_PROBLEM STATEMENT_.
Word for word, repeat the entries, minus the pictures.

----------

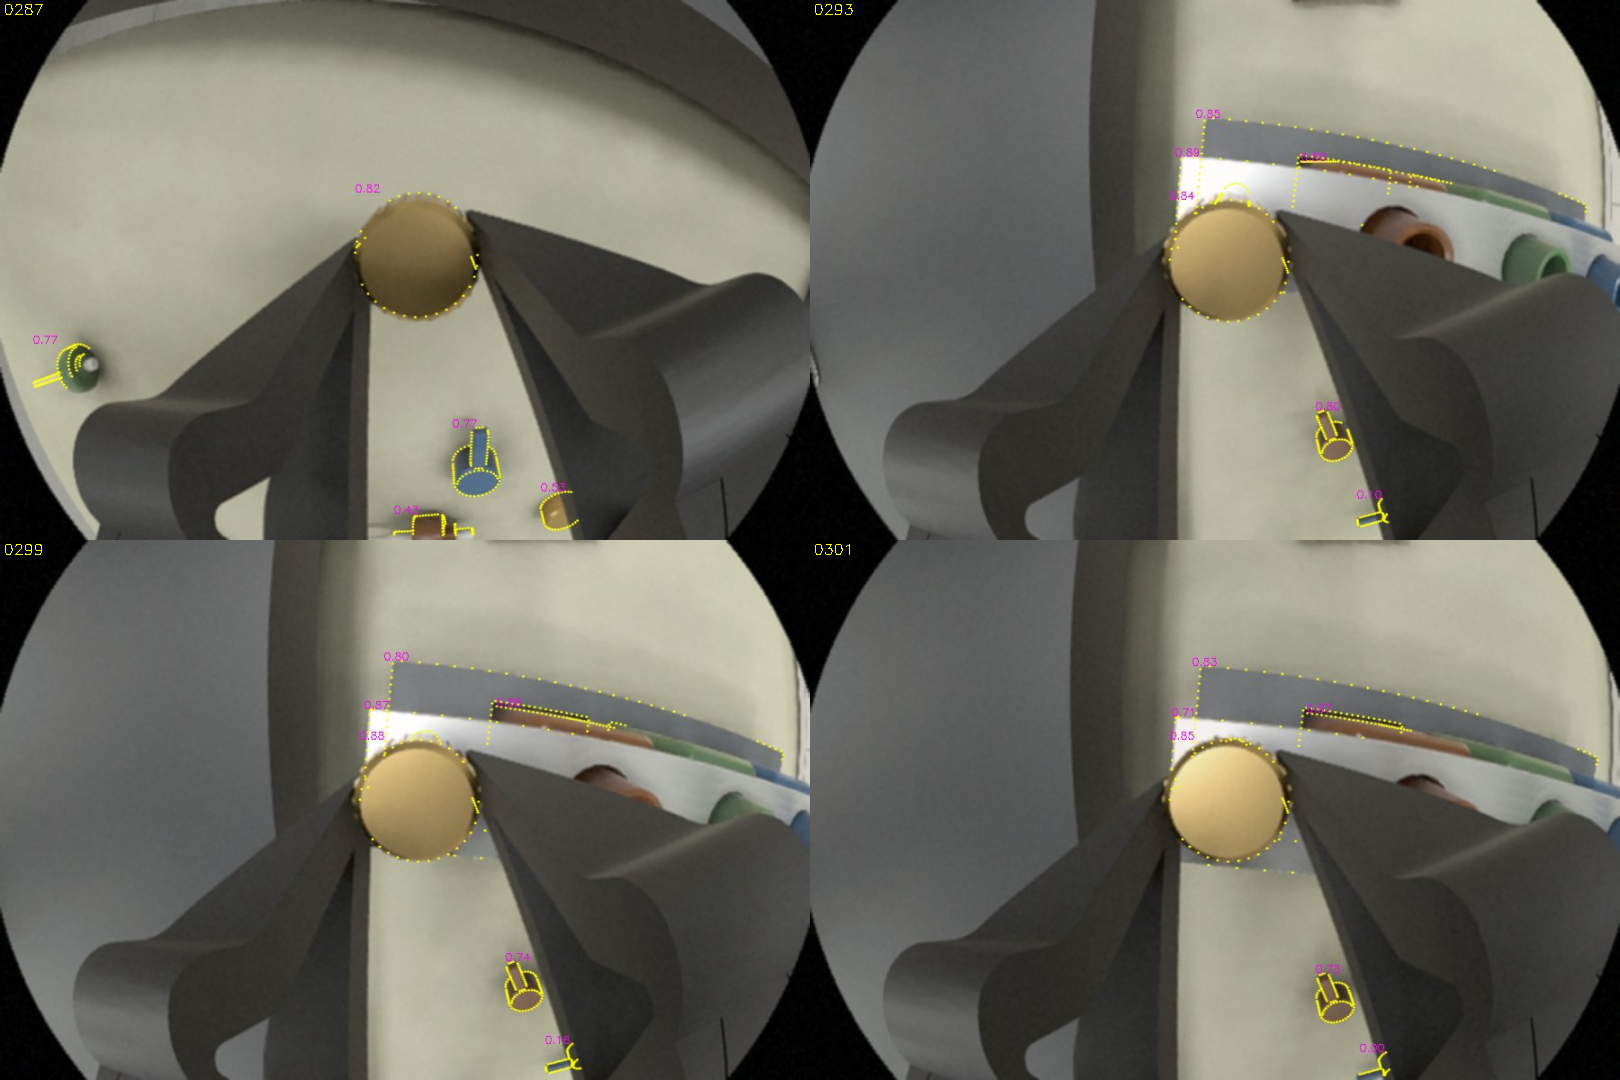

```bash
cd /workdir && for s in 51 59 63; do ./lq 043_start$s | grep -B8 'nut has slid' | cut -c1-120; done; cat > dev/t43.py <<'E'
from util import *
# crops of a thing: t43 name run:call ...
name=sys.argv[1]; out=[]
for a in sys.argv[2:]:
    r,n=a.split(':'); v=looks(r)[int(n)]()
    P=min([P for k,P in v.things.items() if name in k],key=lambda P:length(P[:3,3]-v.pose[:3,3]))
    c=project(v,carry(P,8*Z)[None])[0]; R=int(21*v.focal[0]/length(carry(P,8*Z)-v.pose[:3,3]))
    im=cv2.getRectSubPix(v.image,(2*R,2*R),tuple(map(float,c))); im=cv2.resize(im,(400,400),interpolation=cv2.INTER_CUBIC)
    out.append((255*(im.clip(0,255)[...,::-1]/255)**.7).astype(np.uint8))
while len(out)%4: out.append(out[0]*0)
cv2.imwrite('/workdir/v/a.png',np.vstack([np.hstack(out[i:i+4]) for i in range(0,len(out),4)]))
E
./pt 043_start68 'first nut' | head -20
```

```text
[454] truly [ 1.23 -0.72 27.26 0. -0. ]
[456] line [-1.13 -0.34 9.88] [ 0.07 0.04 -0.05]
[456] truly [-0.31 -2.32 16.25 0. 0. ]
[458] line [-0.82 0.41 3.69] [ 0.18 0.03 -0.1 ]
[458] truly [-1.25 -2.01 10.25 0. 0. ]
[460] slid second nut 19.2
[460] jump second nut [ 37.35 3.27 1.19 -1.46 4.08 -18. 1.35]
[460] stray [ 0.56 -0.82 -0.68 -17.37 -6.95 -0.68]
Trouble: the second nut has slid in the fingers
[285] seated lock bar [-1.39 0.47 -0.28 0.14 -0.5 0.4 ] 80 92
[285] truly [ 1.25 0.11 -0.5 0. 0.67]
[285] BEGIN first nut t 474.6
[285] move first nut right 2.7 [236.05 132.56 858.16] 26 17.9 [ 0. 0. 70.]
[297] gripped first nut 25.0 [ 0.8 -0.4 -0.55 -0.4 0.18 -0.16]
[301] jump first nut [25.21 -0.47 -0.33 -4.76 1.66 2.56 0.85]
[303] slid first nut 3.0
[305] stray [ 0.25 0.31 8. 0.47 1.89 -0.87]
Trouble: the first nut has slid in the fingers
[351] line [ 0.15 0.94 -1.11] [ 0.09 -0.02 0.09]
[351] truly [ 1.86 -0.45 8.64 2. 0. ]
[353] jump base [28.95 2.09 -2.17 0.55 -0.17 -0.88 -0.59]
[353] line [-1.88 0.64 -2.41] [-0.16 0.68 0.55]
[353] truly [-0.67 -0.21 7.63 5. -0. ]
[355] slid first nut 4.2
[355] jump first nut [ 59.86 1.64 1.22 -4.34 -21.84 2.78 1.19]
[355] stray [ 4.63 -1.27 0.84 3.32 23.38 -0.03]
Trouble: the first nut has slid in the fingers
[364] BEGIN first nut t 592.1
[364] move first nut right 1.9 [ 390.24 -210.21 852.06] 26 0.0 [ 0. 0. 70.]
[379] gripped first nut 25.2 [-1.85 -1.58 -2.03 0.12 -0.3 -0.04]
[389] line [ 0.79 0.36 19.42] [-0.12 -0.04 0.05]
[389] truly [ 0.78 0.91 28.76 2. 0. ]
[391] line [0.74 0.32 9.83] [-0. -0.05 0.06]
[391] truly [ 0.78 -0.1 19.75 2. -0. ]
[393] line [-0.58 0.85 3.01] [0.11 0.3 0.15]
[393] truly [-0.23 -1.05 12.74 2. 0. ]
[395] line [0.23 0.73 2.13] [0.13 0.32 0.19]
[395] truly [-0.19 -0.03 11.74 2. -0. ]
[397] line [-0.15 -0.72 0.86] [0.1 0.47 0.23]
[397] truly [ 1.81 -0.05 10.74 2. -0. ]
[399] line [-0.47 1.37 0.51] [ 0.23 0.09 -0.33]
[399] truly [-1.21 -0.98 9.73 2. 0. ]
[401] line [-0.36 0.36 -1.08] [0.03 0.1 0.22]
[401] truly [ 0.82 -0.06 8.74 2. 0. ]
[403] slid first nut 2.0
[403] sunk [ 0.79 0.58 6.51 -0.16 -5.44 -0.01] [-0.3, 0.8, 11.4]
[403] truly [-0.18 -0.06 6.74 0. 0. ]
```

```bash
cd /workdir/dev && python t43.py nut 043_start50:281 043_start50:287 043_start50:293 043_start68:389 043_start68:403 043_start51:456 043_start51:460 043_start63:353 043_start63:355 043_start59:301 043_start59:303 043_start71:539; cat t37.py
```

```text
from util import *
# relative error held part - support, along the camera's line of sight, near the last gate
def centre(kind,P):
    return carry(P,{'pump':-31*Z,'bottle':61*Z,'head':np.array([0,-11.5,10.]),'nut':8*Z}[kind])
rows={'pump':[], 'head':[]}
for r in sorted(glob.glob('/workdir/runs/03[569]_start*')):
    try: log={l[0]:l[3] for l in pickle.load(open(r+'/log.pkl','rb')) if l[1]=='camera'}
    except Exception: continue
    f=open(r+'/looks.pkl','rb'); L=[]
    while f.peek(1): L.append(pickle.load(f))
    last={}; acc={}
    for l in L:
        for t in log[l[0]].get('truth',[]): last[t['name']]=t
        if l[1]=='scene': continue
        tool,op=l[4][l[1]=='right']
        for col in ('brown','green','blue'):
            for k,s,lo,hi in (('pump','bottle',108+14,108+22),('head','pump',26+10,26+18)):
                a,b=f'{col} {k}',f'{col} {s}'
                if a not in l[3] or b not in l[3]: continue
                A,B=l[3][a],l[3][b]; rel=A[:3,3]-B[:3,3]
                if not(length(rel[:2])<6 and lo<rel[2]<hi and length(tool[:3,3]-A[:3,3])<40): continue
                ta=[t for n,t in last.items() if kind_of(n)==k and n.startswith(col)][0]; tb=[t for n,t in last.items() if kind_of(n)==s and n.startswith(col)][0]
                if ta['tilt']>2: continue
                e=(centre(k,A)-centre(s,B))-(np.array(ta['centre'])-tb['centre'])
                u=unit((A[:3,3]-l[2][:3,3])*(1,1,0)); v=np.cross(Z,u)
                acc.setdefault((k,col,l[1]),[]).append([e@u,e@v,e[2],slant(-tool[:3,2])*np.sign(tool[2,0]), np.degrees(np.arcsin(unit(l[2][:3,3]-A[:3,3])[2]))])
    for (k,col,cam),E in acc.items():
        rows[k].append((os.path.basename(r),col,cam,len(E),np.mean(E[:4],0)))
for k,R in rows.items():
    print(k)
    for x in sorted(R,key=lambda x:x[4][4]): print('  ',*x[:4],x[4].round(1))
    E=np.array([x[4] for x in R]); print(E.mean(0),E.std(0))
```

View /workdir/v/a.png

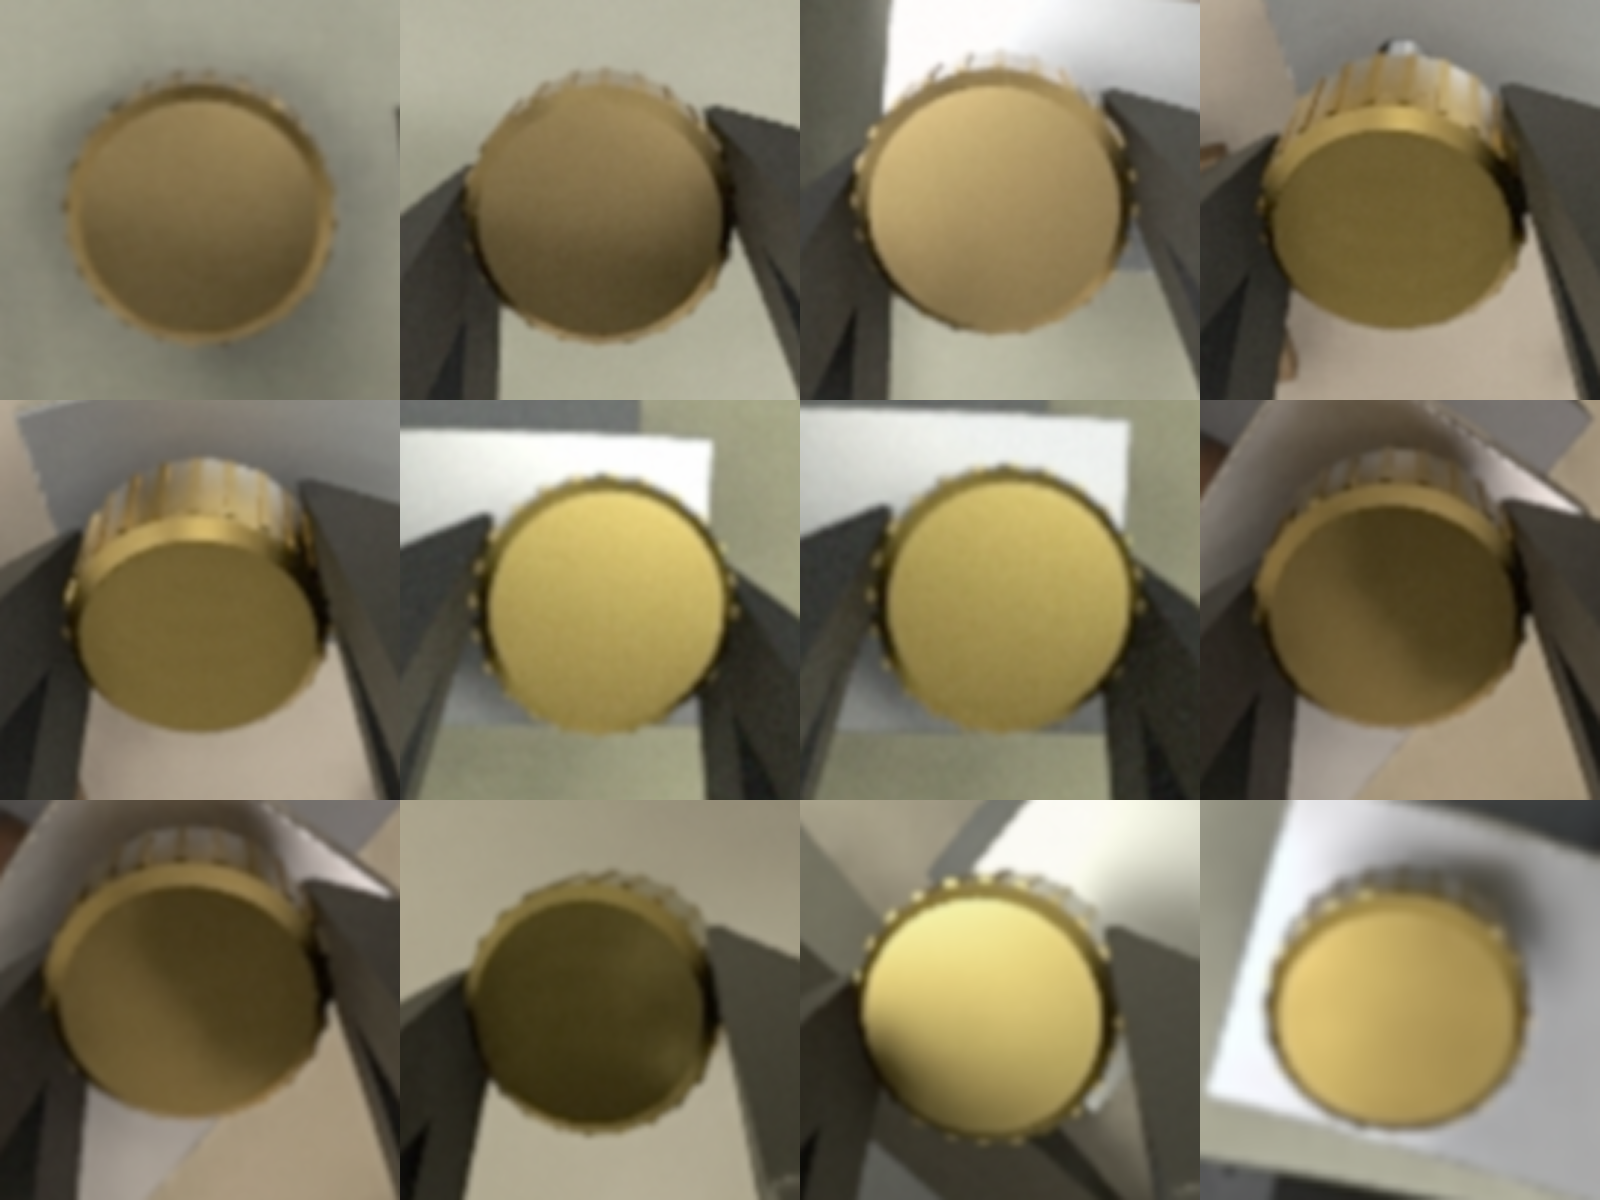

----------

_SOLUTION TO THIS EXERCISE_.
```bash
cd /workdir && for s in 51 59 63; do ./lq 043_start$s | grep -B8 'nut has slid' | cut -c1-120; done; cat > dev/t43.py <<'E'
from util import *
# crops of a thing: t43 name run:call ...
name=sys.argv[1]; out=[]
for a in sys.argv[2:]:
    r,n=a.split(':'); v=looks(r)[int(n)]()
    P=min([P for k,P in v.things.items() if name in k],key=lambda P:length(P[:3,3]-v.pose[:3,3]))
    c=project(v,carry(P,8*Z)[None])[0]; R=int(21*v.focal[0]/length(carry(P,8*Z)-v.pose[:3,3]))
    im=cv2.getRectSubPix(v.image,(2*R,2*R),tuple(map(float,c))); im=cv2.resize(im,(400,400),interpolation=cv2.INTER_CUBIC)
    out.append((255*(im.clip(0,255)[...,::-1]/255)**.7).astype(np.uint8))
while len(out)%4: out.append(out[0]*0)
cv2.imwrite('/workdir/v/a.png',np.vstack([np.hstack(out[i:i+4]) for i in range(0,len(out),4)]))
E
./pt 043_start68 'first nut' | head -20
```

```text
[454] truly [ 1.23 -0.72 27.26 0. -0. ]
[456] line [-1.13 -0.34 9.88] [ 0.07 0.04 -0.05]
[456] truly [-0.31 -2.32 16.25 0. 0. ]
[458] line [-0.82 0.41 3.69] [ 0.18 0.03 -0.1 ]
[458] truly [-1.25 -2.01 10.25 0. 0. ]
[460] slid second nut 19.2
[460] jump second nut [ 37.35 3.27 1.19 -1.46 4.08 -18. 1.35]
[460] stray [ 0.56 -0.82 -0.68 -17.37 -6.95 -0.68]
Trouble: the second nut has slid in the fingers
[285] seated lock bar [-1.39 0.47 -0.28 0.14 -0.5 0.4 ] 80 92
[285] truly [ 1.25 0.11 -0.5 0. 0.67]
[285] BEGIN first nut t 474.6
[285] move first nut right 2.7 [236.05 132.56 858.16] 26 17.9 [ 0. 0. 70.]
[297] gripped first nut 25.0 [ 0.8 -0.4 -0.55 -0.4 0.18 -0.16]
[301] jump first nut [25.21 -0.47 -0.33 -4.76 1.66 2.56 0.85]
[303] slid first nut 3.0
[305] stray [ 0.25 0.31 8. 0.47 1.89 -0.87]
Trouble: the first nut has slid in the fingers
[351] line [ 0.15 0.94 -1.11] [ 0.09 -0.02 0.09]
[351] truly [ 1.86 -0.45 8.64 2. 0. ]
[353] jump base [28.95 2.09 -2.17 0.55 -0.17 -0.88 -0.59]
[353] line [-1.88 0.64 -2.41] [-0.16 0.68 0.55]
[353] truly [-0.67 -0.21 7.63 5. -0. ]
[355] slid first nut 4.2
[355] jump first nut [ 59.86 1.64 1.22 -4.34 -21.84 2.78 1.19]
[355] stray [ 4.63 -1.27 0.84 3.32 23.38 -0.03]
Trouble: the first nut has slid in the fingers
[364] BEGIN first nut t 592.1
[364] move first nut right 1.9 [ 390.24 -210.21 852.06] 26 0.0 [ 0. 0. 70.]
[379] gripped first nut 25.2 [-1.85 -1.58 -2.03 0.12 -0.3 -0.04]
[389] line [ 0.79 0.36 19.42] [-0.12 -0.04 0.05]
[389] truly [ 0.78 0.91 28.76 2. 0. ]
[391] line [0.74 0.32 9.83] [-0. -0.05 0.06]
[391] truly [ 0.78 -0.1 19.75 2. -0. ]
[393] line [-0.58 0.85 3.01] [0.11 0.3 0.15]
[393] truly [-0.23 -1.05 12.74 2. 0. ]
[395] line [0.23 0.73 2.13] [0.13 0.32 0.19]
[395] truly [-0.19 -0.03 11.74 2. -0. ]
[397] line [-0.15 -0.72 0.86] [0.1 0.47 0.23]
[397] truly [ 1.81 -0.05 10.74 2. -0. ]
[399] line [-0.47 1.37 0.51] [ 0.23 0.09 -0.33]
[399] truly [-1.21 -0.98 9.73 2. 0. ]
[401] line [-0.36 0.36 -1.08] [0.03 0.1 0.22]
[401] truly [ 0.82 -0.06 8.74 2. 0. ]
[403] slid first nut 2.0
[403] sunk [ 0.79 0.58 6.51 -0.16 -5.44 -0.01] [-0.3, 0.8, 11.4]
[403] truly [-0.18 -0.06 6.74 0. 0. ]
```

```bash
cd /workdir/dev && python t43.py nut 043_start50:281 043_start50:287 043_start50:293 043_start68:389 043_start68:403 043_start51:456 043_start51:460 043_start63:353 043_start63:355 043_start59:301 043_start59:303 043_start71:539; cat t37.py
```

```text
from util import *
# relative error held part - support, along the camera's line of sight, near the last gate
def centre(kind,P):
    return carry(P,{'pump':-31*Z,'bottle':61*Z,'head':np.array([0,-11.5,10.]),'nut':8*Z}[kind])
rows={'pump':[], 'head':[]}
for r in sorted(glob.glob('/workdir/runs/03[569]_start*')):
    try: log={l[0]:l[3] for l in pickle.load(open(r+'/log.pkl','rb')) if l[1]=='camera'}
    except Exception: continue
    f=open(r+'/looks.pkl','rb'); L=[]
    while f.peek(1): L.append(pickle.load(f))
    last={}; acc={}
    for l in L:
        for t in log[l[0]].get('truth',[]): last[t['name']]=t
        if l[1]=='scene': continue
        tool,op=l[4][l[1]=='right']
        for col in ('brown','green','blue'):
            for k,s,lo,hi in (('pump','bottle',108+14,108+22),('head','pump',26+10,26+18)):
                a,b=f'{col} {k}',f'{col} {s}'
                if a not in l[3] or b not in l[3]: continue
                A,B=l[3][a],l[3][b]; rel=A[:3,3]-B[:3,3]
                if not(length(rel[:2])<6 and lo<rel[2]<hi and length(tool[:3,3]-A[:3,3])<40): continue
                ta=[t for n,t in last.items() if kind_of(n)==k and n.startswith(col)][0]; tb=[t for n,t in last.items() if kind_of(n)==s and n.startswith(col)][0]
                if ta['tilt']>2: continue
                e=(centre(k,A)-centre(s,B))-(np.array(ta['centre'])-tb['centre'])
                u=unit((A[:3,3]-l[2][:3,3])*(1,1,0)); v=np.cross(Z,u)
                acc.setdefault((k,col,l[1]),[]).append([e@u,e@v,e[2],slant(-tool[:3,2])*np.sign(tool[2,0]), np.degrees(np.arcsin(unit(l[2][:3,3]-A[:3,3])[2]))])
    for (k,col,cam),E in acc.items():
        rows[k].append((os.path.basename(r),col,cam,len(E),np.mean(E[:4],0)))
for k,R in rows.items():
    print(k)
    for x in sorted(R,key=lambda x:x[4][4]): print('  ',*x[:4],x[4].round(1))
    E=np.array([x[4] for x in R]); print(E.mean(0),E.std(0))
```

View /workdir/v/a.png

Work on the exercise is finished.